Hear Catullus’s Latin and follow in English here.

In on of the less well-known Lesbia poems, Catullus translates into Latin part of a famous poem by the poetess Sappho, using the “Sapphic” metre later adopted by Horace in several of his Odes.

Commentators find it a problem poem. On inconclusive  evidence, Granny Fordyce insists that it was “clearly” written in the early days of Catullus’s affair with Lesbia. He goes on to argue that the prosaic ending of the poem can have nothing to do with the more romantic first three quarters, and that its presence is probably a blip in the manuscript (there is also a line missing in the third stanza). But there are other scenarios, including one in which Catullus, at a loose end, embarks on his Sappho translation, is struck by its painful associations with his (lost?) Lesbia, and calls himself to order in a new final stanza. Who can say? The mystery does not spoil the poem. The sharp disagreements about interpretation also illustrate a general point about reading poetry: what you get out of it is often very dependent on what you bring to it.

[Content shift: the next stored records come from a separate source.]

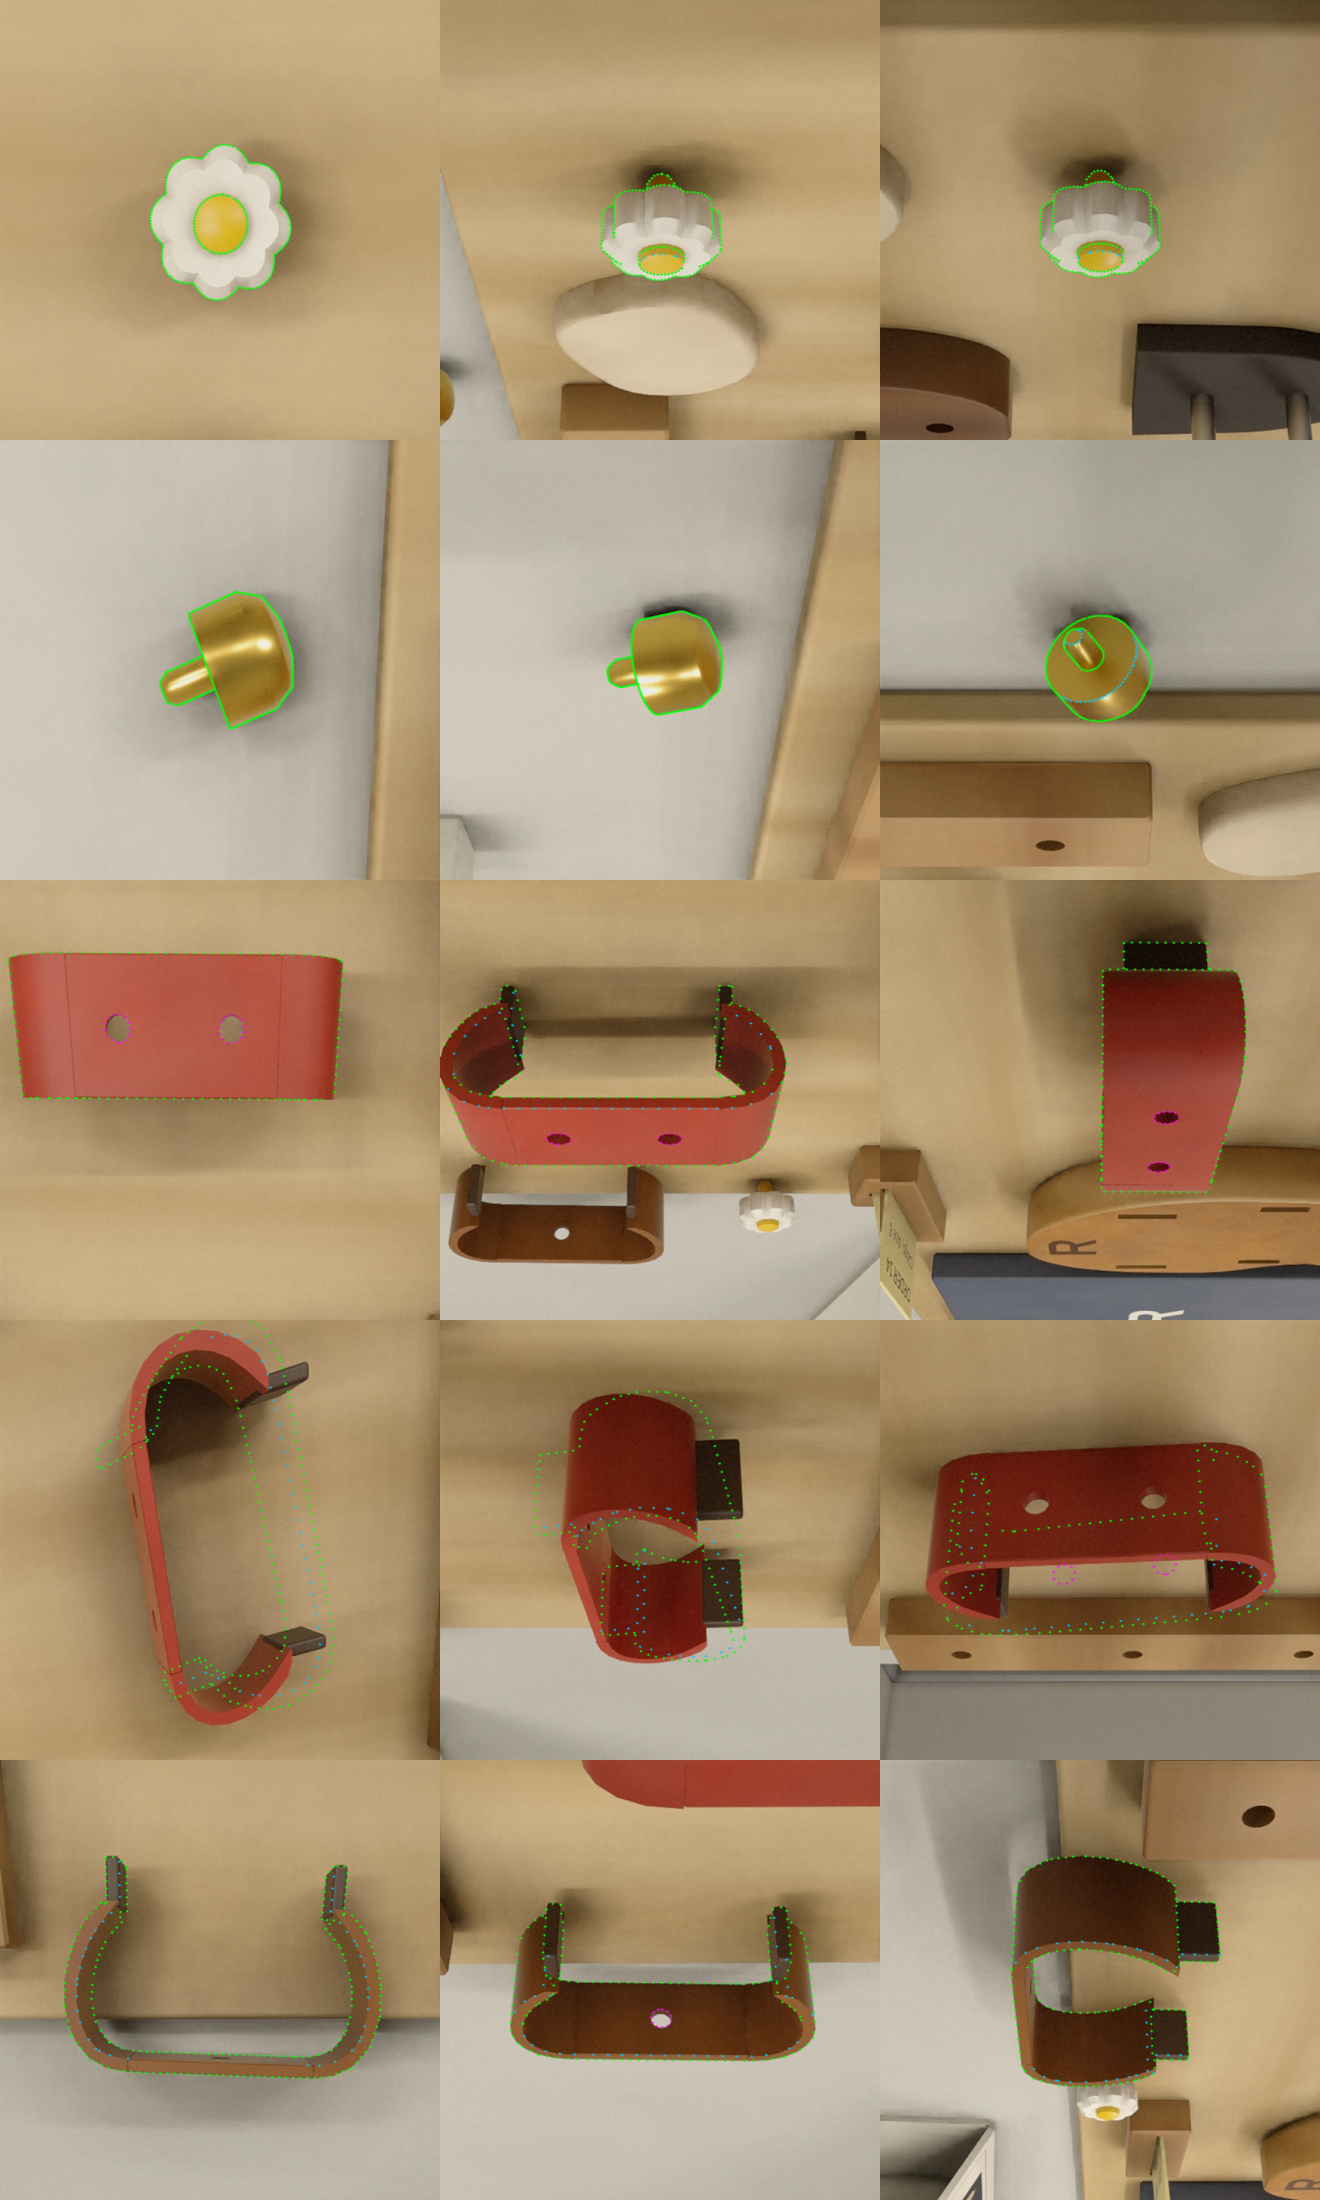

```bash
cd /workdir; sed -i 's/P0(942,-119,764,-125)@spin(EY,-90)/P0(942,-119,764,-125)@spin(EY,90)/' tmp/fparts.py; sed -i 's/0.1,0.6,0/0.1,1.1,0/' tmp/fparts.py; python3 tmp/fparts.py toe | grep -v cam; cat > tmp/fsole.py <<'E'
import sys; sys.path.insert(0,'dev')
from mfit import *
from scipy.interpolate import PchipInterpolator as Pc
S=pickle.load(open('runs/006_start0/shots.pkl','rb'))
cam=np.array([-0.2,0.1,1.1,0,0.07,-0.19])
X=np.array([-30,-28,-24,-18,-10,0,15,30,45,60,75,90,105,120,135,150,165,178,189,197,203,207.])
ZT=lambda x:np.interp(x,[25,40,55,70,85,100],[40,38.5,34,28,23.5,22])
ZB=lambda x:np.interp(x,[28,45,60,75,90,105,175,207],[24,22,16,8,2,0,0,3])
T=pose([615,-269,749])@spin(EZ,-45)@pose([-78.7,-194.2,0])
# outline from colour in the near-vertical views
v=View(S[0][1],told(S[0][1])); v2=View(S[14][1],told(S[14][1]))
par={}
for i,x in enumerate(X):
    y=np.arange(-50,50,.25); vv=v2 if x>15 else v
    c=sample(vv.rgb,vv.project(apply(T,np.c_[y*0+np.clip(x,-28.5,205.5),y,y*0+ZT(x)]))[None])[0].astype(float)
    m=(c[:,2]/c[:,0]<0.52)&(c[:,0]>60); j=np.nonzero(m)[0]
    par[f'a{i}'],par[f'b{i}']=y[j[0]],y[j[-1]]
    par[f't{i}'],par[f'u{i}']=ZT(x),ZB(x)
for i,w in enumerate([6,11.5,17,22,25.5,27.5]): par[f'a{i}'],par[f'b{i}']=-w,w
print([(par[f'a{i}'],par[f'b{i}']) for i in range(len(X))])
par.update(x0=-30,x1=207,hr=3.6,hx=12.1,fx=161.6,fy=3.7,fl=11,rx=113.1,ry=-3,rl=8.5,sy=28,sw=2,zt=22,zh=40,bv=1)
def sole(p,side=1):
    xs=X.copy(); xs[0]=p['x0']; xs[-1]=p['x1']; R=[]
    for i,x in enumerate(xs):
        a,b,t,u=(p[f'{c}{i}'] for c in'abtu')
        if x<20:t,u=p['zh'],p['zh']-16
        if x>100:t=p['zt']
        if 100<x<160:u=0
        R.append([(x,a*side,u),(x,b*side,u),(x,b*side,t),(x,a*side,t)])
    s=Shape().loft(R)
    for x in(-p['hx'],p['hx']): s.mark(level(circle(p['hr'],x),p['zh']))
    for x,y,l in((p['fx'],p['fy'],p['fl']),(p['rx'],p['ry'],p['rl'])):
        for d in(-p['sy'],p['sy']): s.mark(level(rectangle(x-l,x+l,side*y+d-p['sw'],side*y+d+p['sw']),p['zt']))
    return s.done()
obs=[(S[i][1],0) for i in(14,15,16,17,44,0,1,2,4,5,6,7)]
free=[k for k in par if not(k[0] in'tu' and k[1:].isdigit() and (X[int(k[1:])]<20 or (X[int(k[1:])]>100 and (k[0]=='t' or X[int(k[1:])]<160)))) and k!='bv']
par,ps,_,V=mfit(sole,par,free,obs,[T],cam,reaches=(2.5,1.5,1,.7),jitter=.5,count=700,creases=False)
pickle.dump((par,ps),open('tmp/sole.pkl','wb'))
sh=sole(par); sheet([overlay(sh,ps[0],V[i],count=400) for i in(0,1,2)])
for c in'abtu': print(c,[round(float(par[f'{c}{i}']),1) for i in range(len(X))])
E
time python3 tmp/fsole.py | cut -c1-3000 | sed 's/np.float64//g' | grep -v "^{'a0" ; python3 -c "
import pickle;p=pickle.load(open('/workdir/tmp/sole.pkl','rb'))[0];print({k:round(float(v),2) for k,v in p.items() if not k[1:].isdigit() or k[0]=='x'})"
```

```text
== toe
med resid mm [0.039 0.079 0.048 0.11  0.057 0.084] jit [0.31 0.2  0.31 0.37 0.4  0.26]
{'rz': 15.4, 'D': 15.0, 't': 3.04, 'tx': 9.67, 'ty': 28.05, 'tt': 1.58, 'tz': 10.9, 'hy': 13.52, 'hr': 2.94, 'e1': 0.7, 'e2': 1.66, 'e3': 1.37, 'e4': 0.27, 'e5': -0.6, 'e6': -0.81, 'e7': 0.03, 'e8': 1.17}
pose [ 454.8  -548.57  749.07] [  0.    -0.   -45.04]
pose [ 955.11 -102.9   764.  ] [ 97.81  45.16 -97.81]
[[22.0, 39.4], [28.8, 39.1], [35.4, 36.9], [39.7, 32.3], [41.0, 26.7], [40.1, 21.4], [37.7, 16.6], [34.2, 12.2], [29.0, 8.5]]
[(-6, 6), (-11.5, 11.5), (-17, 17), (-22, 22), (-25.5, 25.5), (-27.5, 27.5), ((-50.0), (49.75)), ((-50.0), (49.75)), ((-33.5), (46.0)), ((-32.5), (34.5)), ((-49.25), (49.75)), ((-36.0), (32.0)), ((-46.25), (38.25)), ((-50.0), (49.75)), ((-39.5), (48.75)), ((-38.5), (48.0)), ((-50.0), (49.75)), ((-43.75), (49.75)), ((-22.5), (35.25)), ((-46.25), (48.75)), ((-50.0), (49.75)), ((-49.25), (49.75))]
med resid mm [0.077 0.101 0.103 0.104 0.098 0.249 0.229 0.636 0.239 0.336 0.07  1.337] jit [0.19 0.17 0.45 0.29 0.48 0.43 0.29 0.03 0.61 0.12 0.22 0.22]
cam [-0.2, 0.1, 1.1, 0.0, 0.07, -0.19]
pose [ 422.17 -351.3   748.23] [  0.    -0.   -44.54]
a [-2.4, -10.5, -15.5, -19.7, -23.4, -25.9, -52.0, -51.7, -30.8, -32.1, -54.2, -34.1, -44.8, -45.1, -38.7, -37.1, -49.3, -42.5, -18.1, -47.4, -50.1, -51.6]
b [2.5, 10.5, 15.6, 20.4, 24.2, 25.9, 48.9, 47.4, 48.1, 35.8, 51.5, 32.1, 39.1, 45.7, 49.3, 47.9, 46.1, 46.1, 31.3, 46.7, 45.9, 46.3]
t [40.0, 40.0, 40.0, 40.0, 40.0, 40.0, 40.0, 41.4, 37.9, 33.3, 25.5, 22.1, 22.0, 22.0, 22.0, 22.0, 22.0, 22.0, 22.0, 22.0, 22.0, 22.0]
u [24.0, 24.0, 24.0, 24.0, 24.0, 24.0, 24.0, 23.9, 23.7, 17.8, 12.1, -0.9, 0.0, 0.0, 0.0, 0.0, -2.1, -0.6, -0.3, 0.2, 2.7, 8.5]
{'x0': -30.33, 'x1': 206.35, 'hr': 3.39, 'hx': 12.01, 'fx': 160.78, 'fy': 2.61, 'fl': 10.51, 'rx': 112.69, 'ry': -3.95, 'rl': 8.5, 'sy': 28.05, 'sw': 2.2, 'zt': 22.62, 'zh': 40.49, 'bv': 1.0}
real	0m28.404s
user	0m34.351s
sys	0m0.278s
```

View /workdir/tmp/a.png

Hear Catullus’s Latin and follow in English here.

Catullus and Julius Caesar knew one another, Suetonius tells us (Jul.73). The relationship must have been interesting, since Catullus wrote a number of poems attacking Caesar and his associate Mamurra (whom he calls “Mentula”, “the Prick”). In this mild example, Catullus has a go at four other probable members of Caesar’s circle.
Othonis caput oppido est pusillum;
Hirri rustica, semilauta crura,
subtile et leve peditum Libonis,
si non omnia; displicere vellem
tibi et Fufidio seni recocto …
irascere iterum meis iambis
immerentibus, unice imperator.

“Otho’s head is pathetically small, Hirrus has legs that are still half-covered in country mud, Libo’s fart is light and subtle, but not everything else about him; I want to offend you and that warmed-over old codger Fufidius … you are going to be angry at my iambics once again, sole Imperator (Caesar), though they don’t deserve it.”
Suetonius says that Catullus apologised to Caesar, who did not bear a grudge and invited him to dinner on the same day. If this is true, Caesar was very forgiving, as Catullus’s poems accuse him and “Mentula” of gross and shameful things including addiction to the passive role in gay sex and paedophilia with little girls. One wonders whether Suetonius’s anecdote, a hundred and fifty years on, was completely accurate; and if so, whether Caesar had seen all the poems that we have. These poems are not on PantheonPoets.com, though many other wonderful Catullus pieces are, at Latin Poetry/Latin Poets. If you want to check them out elsewhere, the main Caesar poems are 29, 57 and 93 and the ones referring to Mamurra “the Prick” are 94, 105, 114 and 115.
The text of Catullus is a bit of a mess and the little poem above is one of the most corrupted bits. More in another post about Catullus’s text and how it came to us.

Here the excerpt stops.